Note: Vehicle-history reports are NOT all-inclusive and are no guarantee that a vehicle is problem free. That's why it is important to have any used car inspected by a trusted independent mechanic before you buy it.


How to spot a flood-damaged car


Here are some quick checks that you can perform yourself:


  • Look under the carpets to see if they are wet, damp, or muddy.

  • Check the seat-mounting screws to see if there is any evidence that they have been removed. To dry the carpets, the seats must be removed—not generally a part of normal maintenance.

  • Inspect the lights. Lights are expensive to replace, and a water line may still show on the lens or the reflector.

  • Inspect the car in difficult-to-clean places, such as the gaps between panels in the trunk and under the hood. Water-borne mud and debris may still cling in these places.

  • Look for mud or debris on the bottom edges of brackets or panels where it couldn't naturally settle from the air.

  • Look at the heads of any unpainted, exposed screws under the dashboard. Any unpainted metal in cars flooded in New Orleans will probably already show signs of rust.

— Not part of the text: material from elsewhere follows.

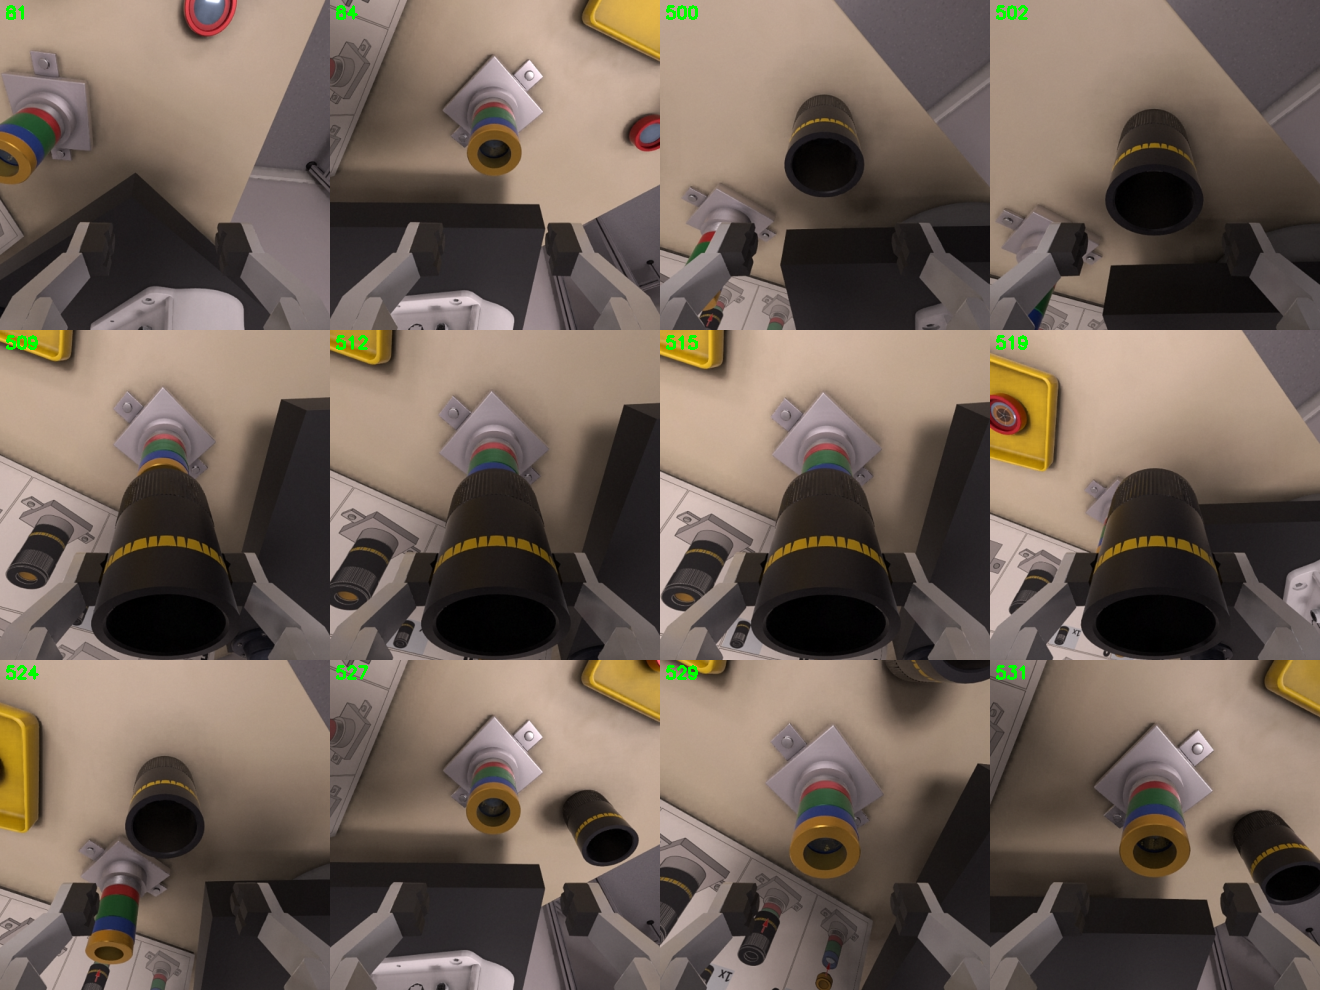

  • Check the rubber drain plugs under the car and on the bottoms of doors. If they look as if they have been removed recently, it might have been done to drain floodwater.

  • If you need to dig deeper, remove a door panel to see if there is a water mark on the inside of it. If you are from an area impacted by a flood and have a car that was not damaged, be aware that buyers may still suspect that it was. Consider having a mechanic inspect the car before you sell it so that you can present potential buyers with a clean bill of health.